Nelson Ferreira

Personal information
- Full name: Nelson Ferreira
- Date of birth: May 26, 1982 (age 42)
- Place of birth: Interlaken, Switzerland
- Height: 1.75 m (5 ft 9 in)
- Position(s): Midfielder

Youth career
- FC Interlaken

Senior career*
- Years: Team / Apps / (Gls)
- 2001–2008: FC Thun / 171 / (14)
- 2008–2012: FC Luzern / 93 / (16)
- 2012–2019: FC Thun / 150 / (8)

= Nelson Ferreira (footballer) =

Swiss and Portuguese footballer (born 1982)
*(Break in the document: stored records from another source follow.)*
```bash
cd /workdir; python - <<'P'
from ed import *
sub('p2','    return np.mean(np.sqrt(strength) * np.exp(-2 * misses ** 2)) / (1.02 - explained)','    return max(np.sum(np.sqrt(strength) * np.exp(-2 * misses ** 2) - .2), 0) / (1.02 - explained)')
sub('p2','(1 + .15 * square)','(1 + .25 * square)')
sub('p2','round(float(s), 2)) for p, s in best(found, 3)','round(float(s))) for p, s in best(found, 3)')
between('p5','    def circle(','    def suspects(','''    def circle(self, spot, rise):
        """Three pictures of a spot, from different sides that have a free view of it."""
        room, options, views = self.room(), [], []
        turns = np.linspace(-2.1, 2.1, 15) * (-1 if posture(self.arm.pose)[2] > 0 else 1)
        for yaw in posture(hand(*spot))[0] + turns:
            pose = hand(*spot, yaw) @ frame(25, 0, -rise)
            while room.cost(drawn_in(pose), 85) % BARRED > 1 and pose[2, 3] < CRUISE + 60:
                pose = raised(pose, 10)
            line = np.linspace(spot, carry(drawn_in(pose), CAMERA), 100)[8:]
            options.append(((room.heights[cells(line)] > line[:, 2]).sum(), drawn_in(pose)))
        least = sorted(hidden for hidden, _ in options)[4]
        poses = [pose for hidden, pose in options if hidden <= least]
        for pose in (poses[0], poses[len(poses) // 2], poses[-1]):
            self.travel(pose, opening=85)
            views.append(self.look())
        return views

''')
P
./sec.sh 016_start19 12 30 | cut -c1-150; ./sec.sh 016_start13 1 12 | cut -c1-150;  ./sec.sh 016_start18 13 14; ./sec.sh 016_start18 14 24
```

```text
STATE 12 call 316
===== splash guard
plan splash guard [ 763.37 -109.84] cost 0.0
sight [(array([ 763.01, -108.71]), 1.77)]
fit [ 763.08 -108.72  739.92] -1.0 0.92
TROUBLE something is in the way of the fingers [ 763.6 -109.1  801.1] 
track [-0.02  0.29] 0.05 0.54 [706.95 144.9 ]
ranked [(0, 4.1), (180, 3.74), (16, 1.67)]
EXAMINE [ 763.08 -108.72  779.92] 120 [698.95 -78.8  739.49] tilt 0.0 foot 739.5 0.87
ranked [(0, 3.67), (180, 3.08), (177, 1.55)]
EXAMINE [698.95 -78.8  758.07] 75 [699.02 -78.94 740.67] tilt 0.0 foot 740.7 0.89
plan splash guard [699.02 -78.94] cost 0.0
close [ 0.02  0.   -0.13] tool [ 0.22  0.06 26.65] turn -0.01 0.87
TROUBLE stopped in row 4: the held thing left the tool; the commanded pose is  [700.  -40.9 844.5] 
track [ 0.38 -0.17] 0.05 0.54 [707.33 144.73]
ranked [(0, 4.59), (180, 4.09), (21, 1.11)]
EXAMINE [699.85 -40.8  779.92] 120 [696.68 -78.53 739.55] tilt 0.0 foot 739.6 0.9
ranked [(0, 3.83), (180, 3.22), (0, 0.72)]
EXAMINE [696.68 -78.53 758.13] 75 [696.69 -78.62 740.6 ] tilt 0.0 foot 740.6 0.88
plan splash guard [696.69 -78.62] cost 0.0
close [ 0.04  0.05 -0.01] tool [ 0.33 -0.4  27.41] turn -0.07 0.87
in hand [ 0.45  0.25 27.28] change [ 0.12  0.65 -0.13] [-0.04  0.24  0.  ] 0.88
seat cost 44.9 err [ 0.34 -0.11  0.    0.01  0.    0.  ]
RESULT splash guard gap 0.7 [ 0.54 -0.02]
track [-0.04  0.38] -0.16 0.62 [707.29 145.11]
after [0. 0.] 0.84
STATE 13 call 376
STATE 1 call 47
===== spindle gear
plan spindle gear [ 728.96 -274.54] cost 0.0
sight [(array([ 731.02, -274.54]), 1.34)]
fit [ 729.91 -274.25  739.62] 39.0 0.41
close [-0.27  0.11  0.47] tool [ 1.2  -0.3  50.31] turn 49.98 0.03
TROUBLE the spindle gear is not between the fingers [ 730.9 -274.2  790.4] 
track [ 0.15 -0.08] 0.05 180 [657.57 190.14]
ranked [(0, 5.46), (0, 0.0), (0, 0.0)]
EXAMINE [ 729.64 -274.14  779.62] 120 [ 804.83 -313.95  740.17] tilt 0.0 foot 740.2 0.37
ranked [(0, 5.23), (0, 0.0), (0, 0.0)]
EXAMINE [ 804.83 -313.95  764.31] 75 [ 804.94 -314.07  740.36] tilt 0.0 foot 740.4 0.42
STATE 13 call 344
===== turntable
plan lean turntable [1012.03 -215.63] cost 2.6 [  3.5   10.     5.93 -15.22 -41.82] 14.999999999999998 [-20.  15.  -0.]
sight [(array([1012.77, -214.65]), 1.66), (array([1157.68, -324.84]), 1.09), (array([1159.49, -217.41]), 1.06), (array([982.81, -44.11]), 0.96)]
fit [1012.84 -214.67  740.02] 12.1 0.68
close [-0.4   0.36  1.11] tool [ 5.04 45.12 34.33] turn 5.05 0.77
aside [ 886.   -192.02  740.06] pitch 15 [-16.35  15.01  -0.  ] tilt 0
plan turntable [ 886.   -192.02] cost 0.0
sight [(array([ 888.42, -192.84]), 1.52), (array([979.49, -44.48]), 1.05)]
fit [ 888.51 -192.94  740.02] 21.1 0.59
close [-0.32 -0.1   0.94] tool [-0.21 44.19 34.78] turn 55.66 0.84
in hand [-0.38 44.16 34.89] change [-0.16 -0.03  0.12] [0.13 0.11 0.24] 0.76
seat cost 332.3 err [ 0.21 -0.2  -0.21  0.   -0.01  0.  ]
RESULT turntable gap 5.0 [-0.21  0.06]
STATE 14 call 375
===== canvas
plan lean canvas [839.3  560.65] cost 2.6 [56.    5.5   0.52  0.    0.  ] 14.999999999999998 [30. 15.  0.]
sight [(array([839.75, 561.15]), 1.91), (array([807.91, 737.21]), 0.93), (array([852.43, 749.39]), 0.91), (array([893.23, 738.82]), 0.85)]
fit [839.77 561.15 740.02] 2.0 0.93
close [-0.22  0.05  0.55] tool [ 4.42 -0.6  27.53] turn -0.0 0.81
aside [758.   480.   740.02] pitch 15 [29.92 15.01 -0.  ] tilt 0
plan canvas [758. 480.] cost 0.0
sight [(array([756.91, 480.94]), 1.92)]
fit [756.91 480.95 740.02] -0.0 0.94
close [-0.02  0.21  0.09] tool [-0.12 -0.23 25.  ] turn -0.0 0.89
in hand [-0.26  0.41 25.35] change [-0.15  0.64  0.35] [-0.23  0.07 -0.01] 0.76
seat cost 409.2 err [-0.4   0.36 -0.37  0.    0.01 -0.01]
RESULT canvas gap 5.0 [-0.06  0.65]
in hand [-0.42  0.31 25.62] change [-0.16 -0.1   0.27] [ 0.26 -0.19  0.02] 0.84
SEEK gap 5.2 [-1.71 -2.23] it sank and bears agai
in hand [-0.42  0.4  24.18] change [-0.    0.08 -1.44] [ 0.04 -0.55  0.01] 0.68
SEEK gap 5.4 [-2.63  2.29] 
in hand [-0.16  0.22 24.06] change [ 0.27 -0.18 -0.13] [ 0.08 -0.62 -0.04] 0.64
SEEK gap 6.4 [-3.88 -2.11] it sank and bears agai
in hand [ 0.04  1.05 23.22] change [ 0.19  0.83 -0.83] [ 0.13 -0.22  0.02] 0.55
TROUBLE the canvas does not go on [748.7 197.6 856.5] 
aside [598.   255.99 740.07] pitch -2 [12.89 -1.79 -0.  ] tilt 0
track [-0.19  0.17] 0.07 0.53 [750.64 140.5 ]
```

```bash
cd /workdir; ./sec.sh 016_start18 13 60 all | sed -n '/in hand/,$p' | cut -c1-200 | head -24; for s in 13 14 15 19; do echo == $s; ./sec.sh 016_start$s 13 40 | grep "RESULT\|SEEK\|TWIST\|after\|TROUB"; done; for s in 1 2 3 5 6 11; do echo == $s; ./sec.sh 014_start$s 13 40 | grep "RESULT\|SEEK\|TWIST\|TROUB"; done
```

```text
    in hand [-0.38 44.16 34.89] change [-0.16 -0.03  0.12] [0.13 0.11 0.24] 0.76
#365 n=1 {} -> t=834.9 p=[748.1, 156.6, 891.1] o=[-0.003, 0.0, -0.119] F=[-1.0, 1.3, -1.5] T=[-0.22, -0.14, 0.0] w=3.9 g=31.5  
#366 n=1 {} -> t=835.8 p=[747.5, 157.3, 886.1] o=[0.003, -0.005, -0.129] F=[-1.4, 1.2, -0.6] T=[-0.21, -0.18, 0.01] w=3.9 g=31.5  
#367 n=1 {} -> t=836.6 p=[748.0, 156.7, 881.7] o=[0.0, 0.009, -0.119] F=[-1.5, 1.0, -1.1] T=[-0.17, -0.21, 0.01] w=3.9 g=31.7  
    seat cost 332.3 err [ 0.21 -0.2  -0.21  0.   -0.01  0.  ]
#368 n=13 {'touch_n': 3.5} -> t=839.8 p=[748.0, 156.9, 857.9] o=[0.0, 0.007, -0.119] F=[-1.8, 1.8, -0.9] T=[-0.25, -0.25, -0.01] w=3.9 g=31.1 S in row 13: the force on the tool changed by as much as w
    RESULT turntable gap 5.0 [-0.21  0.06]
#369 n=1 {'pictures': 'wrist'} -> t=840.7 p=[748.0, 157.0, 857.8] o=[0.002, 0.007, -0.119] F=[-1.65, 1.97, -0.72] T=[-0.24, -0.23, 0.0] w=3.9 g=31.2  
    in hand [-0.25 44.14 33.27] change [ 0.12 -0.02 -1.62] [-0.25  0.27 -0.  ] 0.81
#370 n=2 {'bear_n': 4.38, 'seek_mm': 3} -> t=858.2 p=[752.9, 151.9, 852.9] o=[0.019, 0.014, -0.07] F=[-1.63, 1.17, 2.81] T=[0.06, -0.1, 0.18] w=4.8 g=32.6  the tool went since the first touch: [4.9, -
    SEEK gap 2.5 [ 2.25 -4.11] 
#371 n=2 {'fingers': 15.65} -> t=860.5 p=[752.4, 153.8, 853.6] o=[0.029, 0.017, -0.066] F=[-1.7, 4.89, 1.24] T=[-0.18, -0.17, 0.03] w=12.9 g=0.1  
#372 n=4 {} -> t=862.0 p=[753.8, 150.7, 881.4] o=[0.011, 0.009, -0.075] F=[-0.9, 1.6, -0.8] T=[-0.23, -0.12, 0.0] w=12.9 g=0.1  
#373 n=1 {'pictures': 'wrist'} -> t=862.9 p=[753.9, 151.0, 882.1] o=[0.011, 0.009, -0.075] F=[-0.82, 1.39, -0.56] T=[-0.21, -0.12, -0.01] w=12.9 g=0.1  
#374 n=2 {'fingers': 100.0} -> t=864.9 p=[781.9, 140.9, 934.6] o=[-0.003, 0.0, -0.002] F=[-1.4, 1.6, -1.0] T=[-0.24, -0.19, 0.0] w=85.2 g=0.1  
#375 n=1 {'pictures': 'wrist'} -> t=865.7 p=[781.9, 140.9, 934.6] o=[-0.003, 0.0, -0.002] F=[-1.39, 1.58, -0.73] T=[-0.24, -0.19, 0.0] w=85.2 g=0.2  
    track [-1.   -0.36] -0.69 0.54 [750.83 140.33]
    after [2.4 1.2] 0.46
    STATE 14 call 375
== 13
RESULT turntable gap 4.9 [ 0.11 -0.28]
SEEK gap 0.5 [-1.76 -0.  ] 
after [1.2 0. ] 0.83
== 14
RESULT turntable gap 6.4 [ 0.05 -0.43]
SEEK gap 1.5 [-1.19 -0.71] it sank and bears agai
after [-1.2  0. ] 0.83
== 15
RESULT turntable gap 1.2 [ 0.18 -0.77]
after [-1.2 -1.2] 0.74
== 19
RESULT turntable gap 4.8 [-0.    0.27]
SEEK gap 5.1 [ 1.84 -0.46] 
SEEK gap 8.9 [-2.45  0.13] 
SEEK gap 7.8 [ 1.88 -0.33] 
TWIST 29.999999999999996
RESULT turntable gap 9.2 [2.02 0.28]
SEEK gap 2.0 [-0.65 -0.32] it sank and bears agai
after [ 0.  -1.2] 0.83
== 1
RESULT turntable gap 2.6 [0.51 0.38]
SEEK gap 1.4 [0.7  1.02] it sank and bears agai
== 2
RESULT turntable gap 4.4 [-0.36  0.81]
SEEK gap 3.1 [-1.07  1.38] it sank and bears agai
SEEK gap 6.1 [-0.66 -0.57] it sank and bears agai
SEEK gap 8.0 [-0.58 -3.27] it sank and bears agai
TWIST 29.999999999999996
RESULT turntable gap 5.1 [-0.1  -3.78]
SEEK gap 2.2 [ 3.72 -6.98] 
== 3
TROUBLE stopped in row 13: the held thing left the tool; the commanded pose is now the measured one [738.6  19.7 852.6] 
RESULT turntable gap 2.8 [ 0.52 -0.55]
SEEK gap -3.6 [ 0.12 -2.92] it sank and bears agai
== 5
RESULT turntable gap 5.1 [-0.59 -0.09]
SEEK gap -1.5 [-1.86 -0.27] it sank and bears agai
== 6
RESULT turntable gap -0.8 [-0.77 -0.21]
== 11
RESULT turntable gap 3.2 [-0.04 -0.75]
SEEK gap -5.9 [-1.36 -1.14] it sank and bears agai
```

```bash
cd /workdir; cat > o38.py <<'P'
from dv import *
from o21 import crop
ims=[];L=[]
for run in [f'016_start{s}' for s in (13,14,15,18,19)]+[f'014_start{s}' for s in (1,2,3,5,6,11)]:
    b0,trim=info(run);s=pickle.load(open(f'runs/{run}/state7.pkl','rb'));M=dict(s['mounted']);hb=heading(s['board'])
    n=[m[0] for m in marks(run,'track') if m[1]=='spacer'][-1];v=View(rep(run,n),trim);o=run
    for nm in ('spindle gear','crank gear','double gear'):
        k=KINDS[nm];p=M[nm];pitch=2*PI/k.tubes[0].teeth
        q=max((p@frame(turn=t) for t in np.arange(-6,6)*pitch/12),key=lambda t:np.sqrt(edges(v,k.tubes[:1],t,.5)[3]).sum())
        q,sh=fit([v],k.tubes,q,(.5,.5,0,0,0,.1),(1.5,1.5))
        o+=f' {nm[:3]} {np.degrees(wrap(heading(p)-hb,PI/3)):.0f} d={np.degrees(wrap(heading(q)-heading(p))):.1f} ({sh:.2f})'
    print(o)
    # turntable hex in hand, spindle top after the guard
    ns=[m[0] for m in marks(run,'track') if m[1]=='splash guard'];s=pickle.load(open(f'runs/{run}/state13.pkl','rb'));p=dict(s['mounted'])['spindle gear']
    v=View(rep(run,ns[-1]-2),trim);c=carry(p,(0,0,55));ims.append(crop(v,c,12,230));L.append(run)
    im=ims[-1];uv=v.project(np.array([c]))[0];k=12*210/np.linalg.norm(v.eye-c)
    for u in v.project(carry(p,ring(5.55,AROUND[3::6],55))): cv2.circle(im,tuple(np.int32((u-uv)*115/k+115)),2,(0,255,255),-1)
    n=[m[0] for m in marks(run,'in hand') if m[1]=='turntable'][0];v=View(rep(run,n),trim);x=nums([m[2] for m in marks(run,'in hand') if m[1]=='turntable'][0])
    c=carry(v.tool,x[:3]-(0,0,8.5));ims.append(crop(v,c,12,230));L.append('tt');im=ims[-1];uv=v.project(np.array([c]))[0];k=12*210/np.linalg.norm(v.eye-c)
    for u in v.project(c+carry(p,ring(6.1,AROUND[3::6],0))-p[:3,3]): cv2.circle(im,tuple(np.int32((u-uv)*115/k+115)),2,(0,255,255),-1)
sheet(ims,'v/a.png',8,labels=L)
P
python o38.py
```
Nelson Ferreira Coelho (born 26 May 1982) is a retired Swiss and Portuguese footballer. He last played for FC Thun.

==Career==
He played for FC Thun from July 2001 until summer 2008. He joined FC Luzern in summer 2008. He played in the Champions League 2005/2006 Group Stage game against Arsenal FC at Highbury and scored the equalizer for FC Thun although the club lost the game 2–1 after Dennis Bergkamp scored an injury time winner.

In January 2011 Ferreira signed an extended contract to stay at Luzern until June 2014.

Ferreira retired at the end of the 2018-19 season.